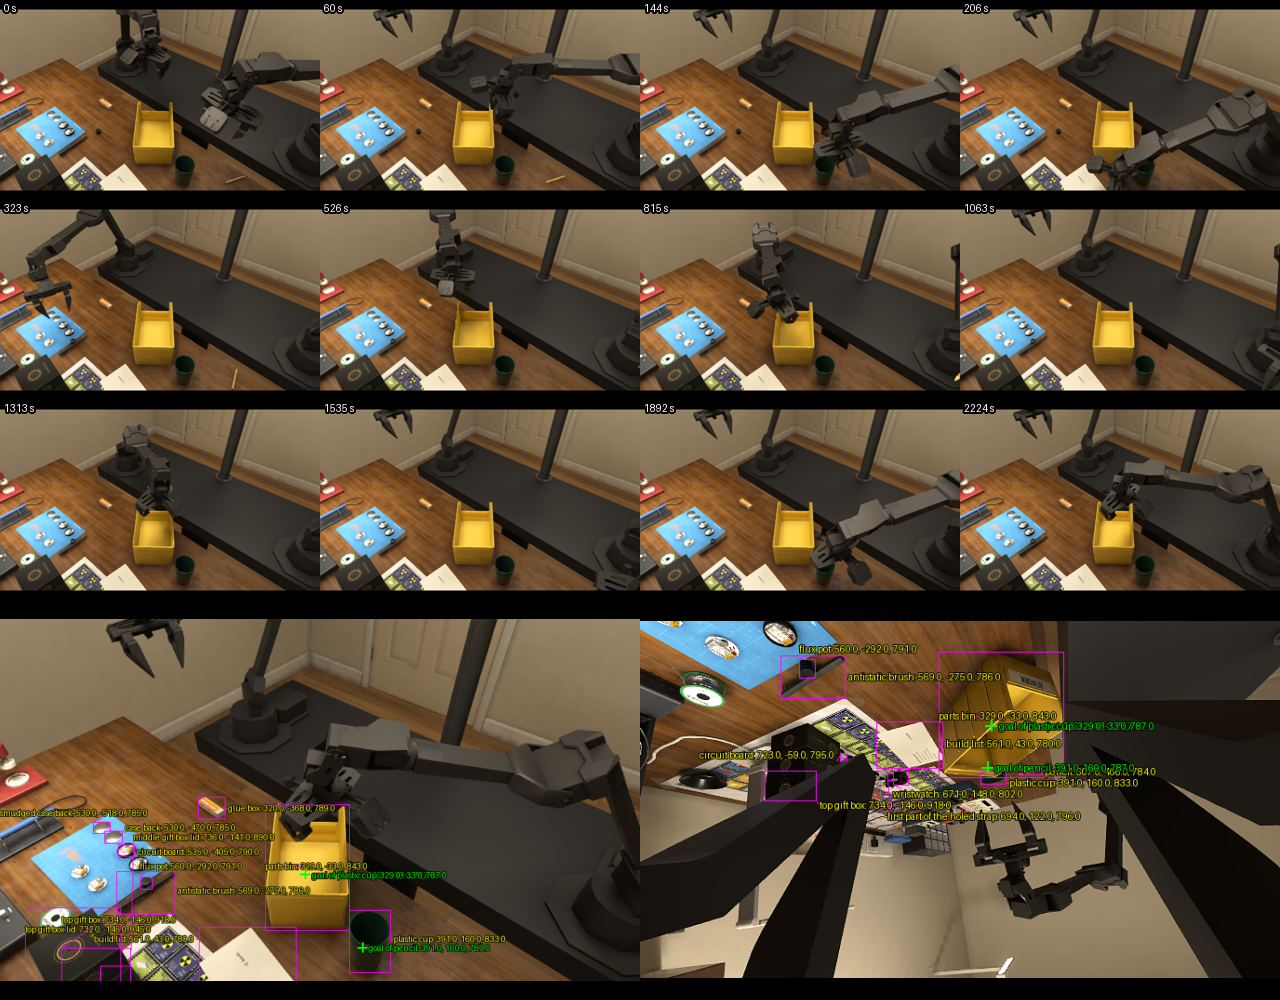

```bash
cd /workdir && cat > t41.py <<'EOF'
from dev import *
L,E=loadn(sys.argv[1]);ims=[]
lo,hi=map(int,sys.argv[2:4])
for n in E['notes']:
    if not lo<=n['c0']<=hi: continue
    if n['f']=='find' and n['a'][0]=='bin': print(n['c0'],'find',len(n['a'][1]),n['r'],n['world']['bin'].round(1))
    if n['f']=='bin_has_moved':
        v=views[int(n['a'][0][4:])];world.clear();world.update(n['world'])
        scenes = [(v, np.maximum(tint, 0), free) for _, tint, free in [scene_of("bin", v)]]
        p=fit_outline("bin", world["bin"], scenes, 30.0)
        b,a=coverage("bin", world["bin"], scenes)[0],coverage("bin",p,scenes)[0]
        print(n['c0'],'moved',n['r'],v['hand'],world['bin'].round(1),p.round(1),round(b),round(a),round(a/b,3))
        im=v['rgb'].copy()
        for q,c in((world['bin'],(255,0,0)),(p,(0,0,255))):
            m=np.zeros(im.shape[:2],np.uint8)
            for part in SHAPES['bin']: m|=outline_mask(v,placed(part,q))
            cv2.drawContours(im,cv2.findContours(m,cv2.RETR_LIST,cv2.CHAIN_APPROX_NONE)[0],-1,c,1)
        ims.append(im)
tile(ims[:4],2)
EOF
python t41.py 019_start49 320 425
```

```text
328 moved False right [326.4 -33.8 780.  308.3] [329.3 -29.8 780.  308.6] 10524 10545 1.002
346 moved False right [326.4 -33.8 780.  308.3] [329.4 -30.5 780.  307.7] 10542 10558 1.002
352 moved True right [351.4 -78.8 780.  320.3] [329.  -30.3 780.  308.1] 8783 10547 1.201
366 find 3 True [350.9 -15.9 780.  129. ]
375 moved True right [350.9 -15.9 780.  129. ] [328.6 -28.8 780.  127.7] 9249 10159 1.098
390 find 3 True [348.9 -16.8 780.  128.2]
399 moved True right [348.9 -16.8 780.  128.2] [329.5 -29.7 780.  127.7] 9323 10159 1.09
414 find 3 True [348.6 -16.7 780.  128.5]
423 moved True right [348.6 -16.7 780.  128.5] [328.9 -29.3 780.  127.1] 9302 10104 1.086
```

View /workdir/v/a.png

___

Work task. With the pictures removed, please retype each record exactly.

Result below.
```bash
cd /workdir && cat > t41.py <<'EOF'
from dev import *
L,E=loadn(sys.argv[1]);ims=[]
lo,hi=map(int,sys.argv[2:4])
for n in E['notes']:
    if not lo<=n['c0']<=hi: continue
    if n['f']=='find' and n['a'][0]=='bin': print(n['c0'],'find',len(n['a'][1]),n['r'],n['world']['bin'].round(1))
    if n['f']=='bin_has_moved':
        v=views[int(n['a'][0][4:])];world.clear();world.update(n['world'])
        scenes = [(v, np.maximum(tint, 0), free) for _, tint, free in [scene_of("bin", v)]]
        p=fit_outline("bin", world["bin"], scenes, 30.0)
        b,a=coverage("bin", world["bin"], scenes)[0],coverage("bin",p,scenes)[0]
        print(n['c0'],'moved',n['r'],v['hand'],world['bin'].round(1),p.round(1),round(b),round(a),round(a/b,3))
        im=v['rgb'].copy()
        for q,c in((world['bin'],(255,0,0)),(p,(0,0,255))):
            m=np.zeros(im.shape[:2],np.uint8)
            for part in SHAPES['bin']: m|=outline_mask(v,placed(part,q))
            cv2.drawContours(im,cv2.findContours(m,cv2.RETR_LIST,cv2.CHAIN_APPROX_NONE)[0],-1,c,1)
        ims.append(im)
tile(ims[:4],2)
EOF
python t41.py 019_start49 320 425
```

```text
328 moved False right [326.4 -33.8 780.  308.3] [329.3 -29.8 780.  308.6] 10524 10545 1.002
346 moved False right [326.4 -33.8 780.  308.3] [329.4 -30.5 780.  307.7] 10542 10558 1.002
352 moved True right [351.4 -78.8 780.  320.3] [329.  -30.3 780.  308.1] 8783 10547 1.201
366 find 3 True [350.9 -15.9 780.  129. ]
375 moved True right [350.9 -15.9 780.  129. ] [328.6 -28.8 780.  127.7] 9249 10159 1.098
390 find 3 True [348.9 -16.8 780.  128.2]
399 moved True right [348.9 -16.8 780.  128.2] [329.5 -29.7 780.  127.7] 9323 10159 1.09
414 find 3 True [348.6 -16.7 780.  128.5]
423 moved True right [348.6 -16.7 780.  128.5] [328.9 -29.3 780.  127.1] 9302 10104 1.086
```

View /workdir/v/a.png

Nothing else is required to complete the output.